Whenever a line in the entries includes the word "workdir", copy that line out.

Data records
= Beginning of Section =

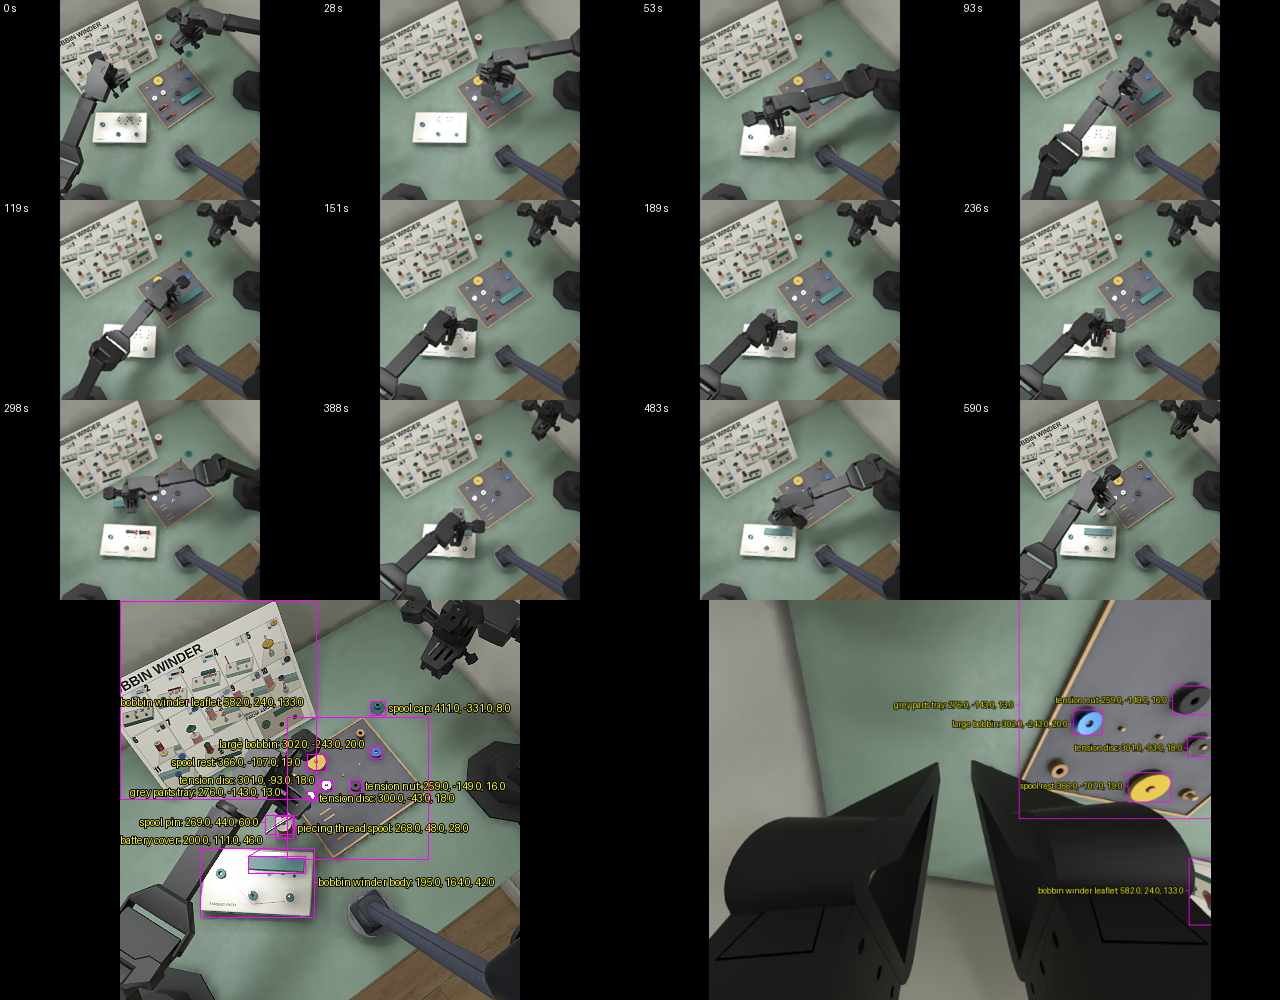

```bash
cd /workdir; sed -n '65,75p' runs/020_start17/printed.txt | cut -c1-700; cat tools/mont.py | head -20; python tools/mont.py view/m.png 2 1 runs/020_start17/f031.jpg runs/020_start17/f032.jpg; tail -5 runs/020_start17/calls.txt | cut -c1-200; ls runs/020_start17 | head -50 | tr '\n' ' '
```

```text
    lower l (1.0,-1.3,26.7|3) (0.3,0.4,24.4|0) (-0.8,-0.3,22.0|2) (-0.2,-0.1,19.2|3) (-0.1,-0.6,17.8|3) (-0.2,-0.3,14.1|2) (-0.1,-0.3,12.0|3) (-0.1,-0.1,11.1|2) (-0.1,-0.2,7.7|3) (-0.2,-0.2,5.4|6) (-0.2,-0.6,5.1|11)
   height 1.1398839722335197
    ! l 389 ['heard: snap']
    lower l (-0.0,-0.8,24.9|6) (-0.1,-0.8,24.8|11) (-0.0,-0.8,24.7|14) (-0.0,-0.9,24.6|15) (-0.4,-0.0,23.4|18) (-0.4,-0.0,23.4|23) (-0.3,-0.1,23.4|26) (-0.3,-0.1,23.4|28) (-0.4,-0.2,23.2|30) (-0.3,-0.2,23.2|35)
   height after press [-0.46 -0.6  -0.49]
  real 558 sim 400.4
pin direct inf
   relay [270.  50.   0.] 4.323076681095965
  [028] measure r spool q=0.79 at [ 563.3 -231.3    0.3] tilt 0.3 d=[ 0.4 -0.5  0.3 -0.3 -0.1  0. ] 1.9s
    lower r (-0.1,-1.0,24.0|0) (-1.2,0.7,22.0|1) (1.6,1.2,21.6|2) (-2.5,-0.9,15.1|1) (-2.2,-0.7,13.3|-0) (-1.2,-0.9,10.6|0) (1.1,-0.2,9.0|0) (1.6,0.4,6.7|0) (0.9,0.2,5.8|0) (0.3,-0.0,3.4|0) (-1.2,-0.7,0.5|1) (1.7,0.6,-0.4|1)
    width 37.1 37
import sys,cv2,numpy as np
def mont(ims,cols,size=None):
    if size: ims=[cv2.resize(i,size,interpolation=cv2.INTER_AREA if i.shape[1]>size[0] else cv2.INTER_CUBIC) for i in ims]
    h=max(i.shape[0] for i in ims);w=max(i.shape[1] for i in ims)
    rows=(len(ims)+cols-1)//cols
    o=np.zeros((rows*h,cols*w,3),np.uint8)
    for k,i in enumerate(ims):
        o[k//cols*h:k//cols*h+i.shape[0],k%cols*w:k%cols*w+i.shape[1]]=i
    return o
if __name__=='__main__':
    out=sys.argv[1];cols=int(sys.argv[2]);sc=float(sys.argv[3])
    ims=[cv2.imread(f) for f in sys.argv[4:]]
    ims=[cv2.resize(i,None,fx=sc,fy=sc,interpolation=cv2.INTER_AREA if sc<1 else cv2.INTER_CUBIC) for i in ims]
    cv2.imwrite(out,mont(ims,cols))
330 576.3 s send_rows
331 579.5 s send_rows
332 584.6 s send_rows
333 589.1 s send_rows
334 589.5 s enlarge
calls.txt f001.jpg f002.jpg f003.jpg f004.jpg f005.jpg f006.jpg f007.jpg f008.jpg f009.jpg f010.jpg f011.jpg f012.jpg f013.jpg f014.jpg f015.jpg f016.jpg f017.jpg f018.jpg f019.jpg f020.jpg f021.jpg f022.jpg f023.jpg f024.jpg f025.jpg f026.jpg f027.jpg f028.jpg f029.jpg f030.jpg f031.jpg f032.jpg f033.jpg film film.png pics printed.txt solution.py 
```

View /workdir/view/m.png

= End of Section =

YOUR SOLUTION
cd /workdir; sed -n '65,75p' runs/020_start17/printed.txt | cut -c1-700; cat tools/mont.py | head -20; python tools/mont.py view/m.png 2 1 runs/020_start17/f031.jpg runs/020_start17/f032.jpg; tail -5 runs/020_start17/calls.txt | cut -c1-200; ls runs/020_start17 | head -50 | tr '\n' ' '
View /workdir/view/m.png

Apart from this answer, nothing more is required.